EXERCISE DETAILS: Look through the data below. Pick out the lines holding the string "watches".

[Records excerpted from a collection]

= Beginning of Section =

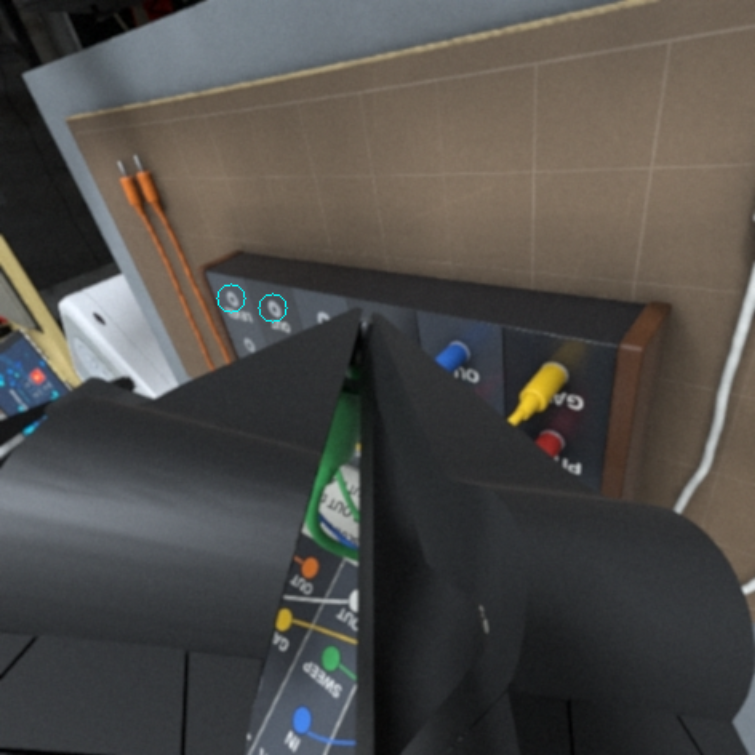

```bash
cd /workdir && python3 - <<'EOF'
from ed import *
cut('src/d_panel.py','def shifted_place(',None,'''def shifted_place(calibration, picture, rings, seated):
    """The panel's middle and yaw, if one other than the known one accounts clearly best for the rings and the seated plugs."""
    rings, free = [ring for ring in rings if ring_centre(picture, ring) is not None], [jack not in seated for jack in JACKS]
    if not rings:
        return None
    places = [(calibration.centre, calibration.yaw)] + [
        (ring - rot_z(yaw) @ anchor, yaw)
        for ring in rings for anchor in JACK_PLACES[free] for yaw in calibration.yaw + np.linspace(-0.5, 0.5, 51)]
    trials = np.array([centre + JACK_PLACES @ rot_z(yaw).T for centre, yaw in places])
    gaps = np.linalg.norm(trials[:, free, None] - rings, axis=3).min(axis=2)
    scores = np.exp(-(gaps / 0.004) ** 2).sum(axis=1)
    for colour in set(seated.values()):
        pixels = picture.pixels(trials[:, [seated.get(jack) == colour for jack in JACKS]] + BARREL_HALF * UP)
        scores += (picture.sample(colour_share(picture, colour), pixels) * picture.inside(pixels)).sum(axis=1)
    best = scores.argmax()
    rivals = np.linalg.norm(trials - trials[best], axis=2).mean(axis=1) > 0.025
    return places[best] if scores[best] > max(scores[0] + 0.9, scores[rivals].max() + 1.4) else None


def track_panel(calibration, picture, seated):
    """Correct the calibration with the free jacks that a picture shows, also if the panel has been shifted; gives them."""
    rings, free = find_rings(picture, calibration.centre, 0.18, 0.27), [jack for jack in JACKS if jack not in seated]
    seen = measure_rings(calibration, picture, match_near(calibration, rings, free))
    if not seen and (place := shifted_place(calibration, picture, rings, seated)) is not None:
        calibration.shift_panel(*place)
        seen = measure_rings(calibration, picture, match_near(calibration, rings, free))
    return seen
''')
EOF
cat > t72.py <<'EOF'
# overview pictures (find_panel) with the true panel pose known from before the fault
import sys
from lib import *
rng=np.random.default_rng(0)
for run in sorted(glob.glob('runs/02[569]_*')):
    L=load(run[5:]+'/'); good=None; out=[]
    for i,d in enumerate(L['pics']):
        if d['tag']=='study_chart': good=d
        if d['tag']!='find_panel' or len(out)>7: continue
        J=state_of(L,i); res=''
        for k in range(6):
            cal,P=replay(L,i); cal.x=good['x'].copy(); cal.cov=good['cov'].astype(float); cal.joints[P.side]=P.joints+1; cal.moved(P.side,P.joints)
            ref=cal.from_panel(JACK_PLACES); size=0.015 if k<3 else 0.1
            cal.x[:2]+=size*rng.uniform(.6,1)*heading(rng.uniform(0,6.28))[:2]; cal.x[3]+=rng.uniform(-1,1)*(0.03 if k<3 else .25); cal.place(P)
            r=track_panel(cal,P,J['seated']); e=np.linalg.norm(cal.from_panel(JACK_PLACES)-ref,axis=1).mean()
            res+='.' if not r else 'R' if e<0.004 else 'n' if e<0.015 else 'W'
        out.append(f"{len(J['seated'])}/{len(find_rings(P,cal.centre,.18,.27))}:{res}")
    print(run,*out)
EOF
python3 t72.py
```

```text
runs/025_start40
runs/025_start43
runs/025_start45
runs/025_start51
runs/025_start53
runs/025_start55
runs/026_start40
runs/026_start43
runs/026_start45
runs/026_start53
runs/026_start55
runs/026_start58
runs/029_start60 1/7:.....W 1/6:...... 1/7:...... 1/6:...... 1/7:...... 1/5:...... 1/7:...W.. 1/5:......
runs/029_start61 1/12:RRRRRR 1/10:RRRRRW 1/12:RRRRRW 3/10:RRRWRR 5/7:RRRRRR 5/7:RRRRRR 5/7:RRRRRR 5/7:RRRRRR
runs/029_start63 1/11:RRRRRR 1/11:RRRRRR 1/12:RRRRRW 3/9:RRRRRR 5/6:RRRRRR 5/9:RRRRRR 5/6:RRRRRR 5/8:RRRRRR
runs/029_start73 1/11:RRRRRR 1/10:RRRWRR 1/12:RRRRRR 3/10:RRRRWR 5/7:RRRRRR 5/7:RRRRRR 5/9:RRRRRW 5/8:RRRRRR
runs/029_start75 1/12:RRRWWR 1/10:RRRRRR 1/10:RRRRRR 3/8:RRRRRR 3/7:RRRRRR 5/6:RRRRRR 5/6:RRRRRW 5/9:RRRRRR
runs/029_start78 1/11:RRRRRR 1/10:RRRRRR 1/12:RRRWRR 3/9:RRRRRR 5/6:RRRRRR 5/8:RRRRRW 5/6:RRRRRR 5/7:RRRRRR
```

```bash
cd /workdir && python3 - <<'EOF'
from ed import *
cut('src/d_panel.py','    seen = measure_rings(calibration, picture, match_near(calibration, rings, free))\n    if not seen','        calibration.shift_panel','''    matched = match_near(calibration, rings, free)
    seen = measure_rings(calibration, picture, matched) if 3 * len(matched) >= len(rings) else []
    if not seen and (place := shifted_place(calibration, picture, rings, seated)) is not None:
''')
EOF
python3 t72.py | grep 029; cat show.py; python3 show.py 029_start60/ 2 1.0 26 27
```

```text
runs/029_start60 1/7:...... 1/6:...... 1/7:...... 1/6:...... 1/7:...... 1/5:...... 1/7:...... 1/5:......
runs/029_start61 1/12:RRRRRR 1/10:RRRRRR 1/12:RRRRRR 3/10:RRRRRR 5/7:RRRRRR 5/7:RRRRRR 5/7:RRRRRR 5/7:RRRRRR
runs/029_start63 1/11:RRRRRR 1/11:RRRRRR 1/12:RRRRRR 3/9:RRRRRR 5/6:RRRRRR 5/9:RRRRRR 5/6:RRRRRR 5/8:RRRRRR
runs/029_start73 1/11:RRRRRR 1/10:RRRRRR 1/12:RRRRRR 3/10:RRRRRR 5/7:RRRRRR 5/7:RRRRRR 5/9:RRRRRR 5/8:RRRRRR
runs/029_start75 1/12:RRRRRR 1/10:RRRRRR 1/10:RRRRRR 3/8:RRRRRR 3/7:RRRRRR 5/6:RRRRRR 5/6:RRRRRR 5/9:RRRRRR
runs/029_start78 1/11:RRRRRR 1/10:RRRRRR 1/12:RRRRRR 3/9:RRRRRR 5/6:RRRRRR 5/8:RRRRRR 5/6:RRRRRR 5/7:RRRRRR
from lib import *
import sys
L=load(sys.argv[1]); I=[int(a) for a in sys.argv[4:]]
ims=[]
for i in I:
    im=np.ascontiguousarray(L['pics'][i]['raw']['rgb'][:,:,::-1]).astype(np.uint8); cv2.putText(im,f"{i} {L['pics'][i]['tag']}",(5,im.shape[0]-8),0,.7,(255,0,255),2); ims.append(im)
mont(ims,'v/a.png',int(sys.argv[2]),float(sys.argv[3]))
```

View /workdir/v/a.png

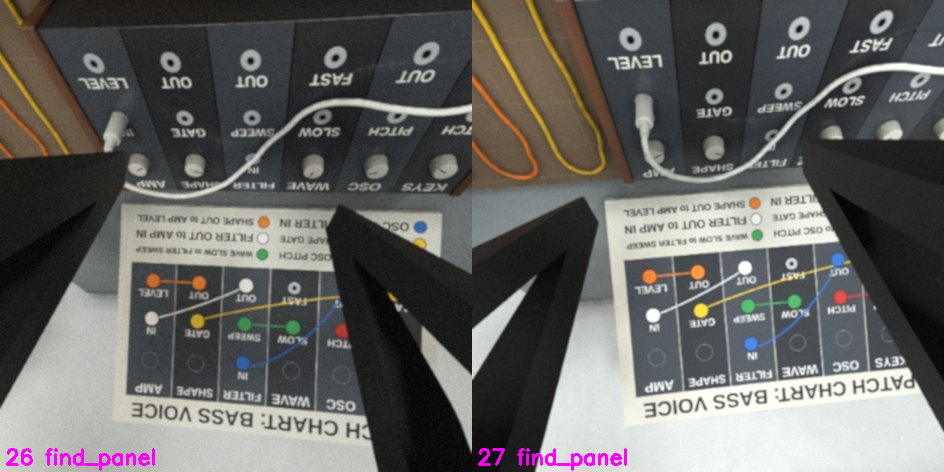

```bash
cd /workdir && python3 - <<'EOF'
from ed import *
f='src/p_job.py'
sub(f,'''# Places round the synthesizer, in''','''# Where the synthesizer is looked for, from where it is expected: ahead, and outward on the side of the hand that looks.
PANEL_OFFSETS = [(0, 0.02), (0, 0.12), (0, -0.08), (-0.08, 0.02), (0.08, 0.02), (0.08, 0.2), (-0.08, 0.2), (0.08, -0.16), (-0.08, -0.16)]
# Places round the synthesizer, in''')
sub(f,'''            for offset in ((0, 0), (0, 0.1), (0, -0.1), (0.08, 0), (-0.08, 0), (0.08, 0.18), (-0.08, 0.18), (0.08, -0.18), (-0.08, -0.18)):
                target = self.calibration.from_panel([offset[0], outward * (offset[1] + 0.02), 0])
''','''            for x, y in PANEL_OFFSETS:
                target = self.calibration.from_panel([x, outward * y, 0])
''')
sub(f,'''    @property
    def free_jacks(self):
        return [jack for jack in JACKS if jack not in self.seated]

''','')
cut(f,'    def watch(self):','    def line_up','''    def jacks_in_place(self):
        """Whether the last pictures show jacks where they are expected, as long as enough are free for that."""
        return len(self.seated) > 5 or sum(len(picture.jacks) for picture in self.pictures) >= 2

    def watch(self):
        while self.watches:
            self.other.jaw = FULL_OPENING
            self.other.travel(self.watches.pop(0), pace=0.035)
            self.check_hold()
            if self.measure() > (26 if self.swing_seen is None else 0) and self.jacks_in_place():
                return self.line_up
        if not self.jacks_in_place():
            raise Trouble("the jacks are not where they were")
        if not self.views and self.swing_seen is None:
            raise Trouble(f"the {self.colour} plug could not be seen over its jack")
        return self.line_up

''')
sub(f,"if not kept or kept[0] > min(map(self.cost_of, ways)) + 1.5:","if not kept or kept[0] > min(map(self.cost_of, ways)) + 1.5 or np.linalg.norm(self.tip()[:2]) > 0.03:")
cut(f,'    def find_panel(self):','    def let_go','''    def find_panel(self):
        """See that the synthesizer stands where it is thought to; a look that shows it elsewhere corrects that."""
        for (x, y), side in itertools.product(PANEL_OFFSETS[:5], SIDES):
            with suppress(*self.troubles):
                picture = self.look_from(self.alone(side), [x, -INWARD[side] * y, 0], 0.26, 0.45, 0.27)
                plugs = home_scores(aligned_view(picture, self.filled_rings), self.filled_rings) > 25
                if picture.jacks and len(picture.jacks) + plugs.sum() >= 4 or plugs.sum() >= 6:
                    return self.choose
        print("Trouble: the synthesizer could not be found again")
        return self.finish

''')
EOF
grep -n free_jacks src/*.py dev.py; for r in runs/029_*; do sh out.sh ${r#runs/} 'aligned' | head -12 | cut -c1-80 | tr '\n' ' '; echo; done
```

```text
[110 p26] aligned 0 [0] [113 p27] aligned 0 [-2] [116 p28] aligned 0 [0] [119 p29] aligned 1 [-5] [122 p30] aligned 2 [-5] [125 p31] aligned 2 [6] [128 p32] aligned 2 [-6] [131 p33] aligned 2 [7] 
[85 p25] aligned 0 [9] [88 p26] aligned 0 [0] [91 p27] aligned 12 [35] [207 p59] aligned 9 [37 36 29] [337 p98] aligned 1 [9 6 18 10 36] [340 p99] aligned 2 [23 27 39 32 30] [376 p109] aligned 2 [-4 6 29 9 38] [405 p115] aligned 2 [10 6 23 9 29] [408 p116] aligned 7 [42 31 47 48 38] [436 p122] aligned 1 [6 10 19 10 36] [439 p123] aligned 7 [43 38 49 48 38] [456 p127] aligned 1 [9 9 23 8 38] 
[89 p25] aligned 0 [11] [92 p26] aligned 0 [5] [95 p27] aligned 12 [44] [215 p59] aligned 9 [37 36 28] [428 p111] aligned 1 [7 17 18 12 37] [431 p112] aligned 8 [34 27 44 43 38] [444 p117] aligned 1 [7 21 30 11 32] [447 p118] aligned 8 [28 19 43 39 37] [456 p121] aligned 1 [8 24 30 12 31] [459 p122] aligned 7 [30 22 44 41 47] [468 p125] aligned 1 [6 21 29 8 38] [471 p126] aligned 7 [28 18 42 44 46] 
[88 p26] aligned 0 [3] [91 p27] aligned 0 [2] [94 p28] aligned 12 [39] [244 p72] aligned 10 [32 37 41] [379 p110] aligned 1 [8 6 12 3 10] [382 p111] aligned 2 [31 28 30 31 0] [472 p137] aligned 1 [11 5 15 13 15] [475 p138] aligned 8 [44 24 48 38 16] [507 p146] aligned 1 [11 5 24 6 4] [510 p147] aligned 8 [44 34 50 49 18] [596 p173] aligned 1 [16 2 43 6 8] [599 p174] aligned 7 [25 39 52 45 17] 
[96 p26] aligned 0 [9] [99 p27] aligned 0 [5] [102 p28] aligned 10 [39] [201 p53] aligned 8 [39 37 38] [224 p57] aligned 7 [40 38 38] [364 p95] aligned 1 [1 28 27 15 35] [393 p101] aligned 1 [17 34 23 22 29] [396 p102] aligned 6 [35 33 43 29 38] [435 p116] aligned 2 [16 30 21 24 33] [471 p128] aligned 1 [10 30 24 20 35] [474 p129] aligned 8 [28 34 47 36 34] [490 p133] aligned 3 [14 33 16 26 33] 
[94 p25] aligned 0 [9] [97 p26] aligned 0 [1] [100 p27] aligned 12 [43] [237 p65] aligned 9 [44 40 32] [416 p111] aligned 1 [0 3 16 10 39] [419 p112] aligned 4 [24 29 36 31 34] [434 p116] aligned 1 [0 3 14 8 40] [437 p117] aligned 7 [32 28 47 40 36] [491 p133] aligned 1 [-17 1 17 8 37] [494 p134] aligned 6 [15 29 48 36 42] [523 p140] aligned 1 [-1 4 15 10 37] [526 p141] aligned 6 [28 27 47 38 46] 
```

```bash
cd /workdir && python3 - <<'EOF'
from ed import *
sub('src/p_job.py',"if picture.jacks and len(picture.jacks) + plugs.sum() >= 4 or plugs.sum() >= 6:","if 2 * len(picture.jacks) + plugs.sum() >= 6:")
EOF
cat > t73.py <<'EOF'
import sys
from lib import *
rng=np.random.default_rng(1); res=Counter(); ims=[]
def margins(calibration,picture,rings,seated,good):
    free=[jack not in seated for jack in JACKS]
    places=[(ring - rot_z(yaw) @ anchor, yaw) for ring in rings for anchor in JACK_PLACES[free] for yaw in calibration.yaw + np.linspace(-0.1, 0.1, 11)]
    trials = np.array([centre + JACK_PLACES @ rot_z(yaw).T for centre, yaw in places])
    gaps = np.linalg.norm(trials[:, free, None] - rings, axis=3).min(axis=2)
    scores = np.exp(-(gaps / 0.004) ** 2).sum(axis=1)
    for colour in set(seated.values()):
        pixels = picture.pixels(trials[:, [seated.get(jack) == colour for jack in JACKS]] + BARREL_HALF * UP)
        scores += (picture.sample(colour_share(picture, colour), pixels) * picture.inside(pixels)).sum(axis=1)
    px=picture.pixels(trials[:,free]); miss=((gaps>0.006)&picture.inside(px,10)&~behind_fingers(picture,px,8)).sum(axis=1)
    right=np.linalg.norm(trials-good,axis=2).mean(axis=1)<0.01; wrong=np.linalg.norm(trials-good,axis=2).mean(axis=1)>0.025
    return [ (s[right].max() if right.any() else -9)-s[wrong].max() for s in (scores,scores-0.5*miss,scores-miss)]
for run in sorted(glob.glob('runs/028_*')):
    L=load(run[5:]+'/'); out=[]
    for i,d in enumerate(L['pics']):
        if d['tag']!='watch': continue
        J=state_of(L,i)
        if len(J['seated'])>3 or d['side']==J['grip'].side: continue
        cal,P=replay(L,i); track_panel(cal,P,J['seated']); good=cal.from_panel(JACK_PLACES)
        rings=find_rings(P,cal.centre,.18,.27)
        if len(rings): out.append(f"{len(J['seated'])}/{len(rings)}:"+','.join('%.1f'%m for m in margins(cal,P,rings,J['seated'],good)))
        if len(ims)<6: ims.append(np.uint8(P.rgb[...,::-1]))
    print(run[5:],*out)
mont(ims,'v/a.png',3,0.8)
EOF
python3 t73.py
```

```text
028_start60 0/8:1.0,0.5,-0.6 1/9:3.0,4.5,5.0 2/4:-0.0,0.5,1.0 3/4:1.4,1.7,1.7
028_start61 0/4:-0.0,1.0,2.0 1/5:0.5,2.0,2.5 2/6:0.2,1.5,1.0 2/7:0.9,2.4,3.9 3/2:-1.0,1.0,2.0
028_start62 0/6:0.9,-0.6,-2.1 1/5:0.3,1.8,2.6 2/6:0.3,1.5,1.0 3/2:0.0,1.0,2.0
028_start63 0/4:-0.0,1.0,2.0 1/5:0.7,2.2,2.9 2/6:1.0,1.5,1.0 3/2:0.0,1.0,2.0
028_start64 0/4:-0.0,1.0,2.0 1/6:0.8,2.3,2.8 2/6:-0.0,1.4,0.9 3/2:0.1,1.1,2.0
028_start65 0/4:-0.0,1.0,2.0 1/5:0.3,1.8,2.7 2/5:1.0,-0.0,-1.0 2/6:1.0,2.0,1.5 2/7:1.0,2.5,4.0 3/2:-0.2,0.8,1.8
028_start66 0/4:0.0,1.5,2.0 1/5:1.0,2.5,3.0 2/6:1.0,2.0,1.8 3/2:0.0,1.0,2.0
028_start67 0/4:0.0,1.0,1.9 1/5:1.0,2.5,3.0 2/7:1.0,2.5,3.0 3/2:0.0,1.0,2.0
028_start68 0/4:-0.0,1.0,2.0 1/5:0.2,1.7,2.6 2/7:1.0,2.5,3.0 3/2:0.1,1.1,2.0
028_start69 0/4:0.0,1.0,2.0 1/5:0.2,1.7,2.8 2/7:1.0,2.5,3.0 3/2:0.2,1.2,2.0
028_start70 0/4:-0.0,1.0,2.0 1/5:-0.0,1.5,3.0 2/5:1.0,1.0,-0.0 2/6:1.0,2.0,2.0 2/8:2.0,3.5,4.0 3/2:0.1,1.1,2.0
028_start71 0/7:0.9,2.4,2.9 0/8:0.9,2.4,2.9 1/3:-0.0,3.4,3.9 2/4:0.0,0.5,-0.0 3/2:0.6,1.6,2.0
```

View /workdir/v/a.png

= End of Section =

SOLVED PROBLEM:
        while self.watches:
            self.other.travel(self.watches.pop(0), pace=0.035)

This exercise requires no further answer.